= Pilot Project on Children used by adults in the commission of crime =

Pilot project

The South African Child Labour Programme of Action has identified Children used by adults in the commission of crime (CUBAC), one of the Worst Forms of Child Labour, as a priority area for action on child labour in South Africa.

Accordingly the Programme Towards the Elimination of the worst forms of Child Labour (TECL), a programme to kickstart action on the Child Labour Programme of Action, commissioned the Children’s Rights Project of the Community Law Centre, University of the Western Cape, to do research and design pilot projects with a focus on CUBAC. The purpose of the overall project is to investigate the phenomenon, to design and run pilot projects, and to develop and implement policy to combat the use of children by others in the commission of crimes.

This project is run in the stages listed in the table of contents.

This project is currently in Stage 1: research and design.

==Stage 1: Research and design==

The research and design stage of this pilot includes three processes:
- Environmental scan of stakeholders, policies and literature on the relevant pilot project focus area, including: (a) a report on stakeholder consultations and analysis; (b) a literature survey, including analysis of relevant quantitative surveys and qualitative research; (c) recommended sites for possible implementation of the project, where a baseline study is then conducted; and (d) initial suggestions on how the project could be implemented.
- Baseline study: A baseline study is conducted within each of the selected candidate sites, to inform the final choice of sites and to assist with the design of the pilot.
- Project design for pilots in each selected sites.

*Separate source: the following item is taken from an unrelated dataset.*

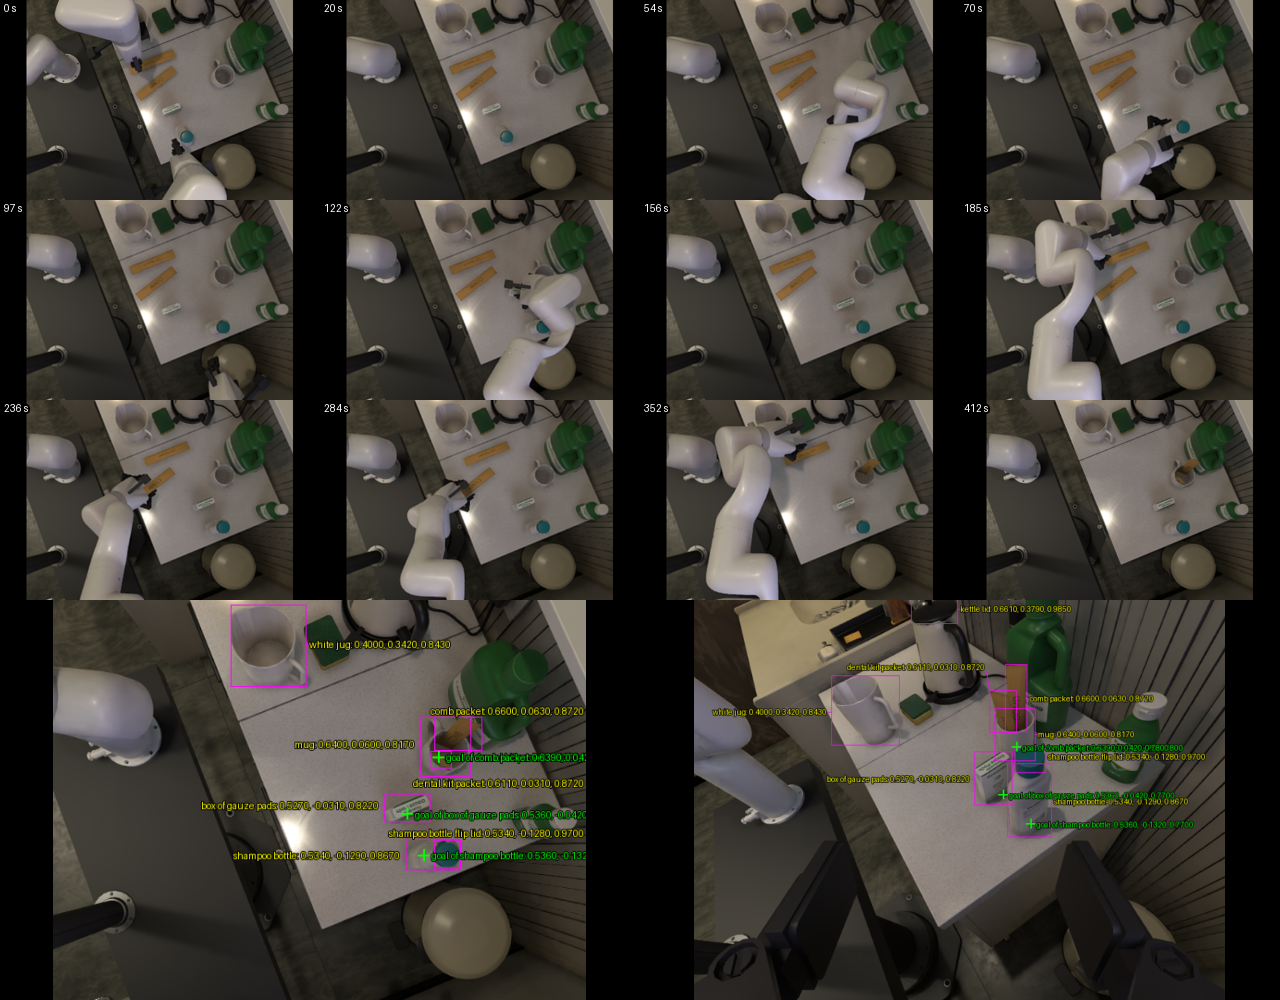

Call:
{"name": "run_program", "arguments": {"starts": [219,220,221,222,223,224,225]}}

The environmental scan was aimed at identifying the prevalence, location and nature of offences where children are used by others to commit crime in order to provide a credible basis for initiating the work in phase two, which will centre on more in-depth research around programme design and situational analysis in 4 potential pilot sites.

==Stage 2: Implementation of the pilot project==

The pilot project was run in two of the sites where the baseline study was conducted, in Mitchell's Plain in the Western Cape, and in mamelodi in Gauteng, from late 2005 until April 2007.

==Stage 3: Development and implementation of policy==

Policy will be developed during the pilot design and implementation stages. During the third stage a process through which the main implementing agencies, such as relevant government departments, will consider and possibly adopt key recommendations, operationalise measures, including budgeting for them. During this stage the pilot projects will be closed, or handed to government departments, agencies or NGOs.

==Participating institutions==

The following institutions are involved in the project:
- Department of Labour, acting as the lead department of the Child Labour Programme of Action;
- Department of Correctional Services
- Department of Justice and Constitutional Development;
- Department of Social Development;
- National Prosecuting Authority.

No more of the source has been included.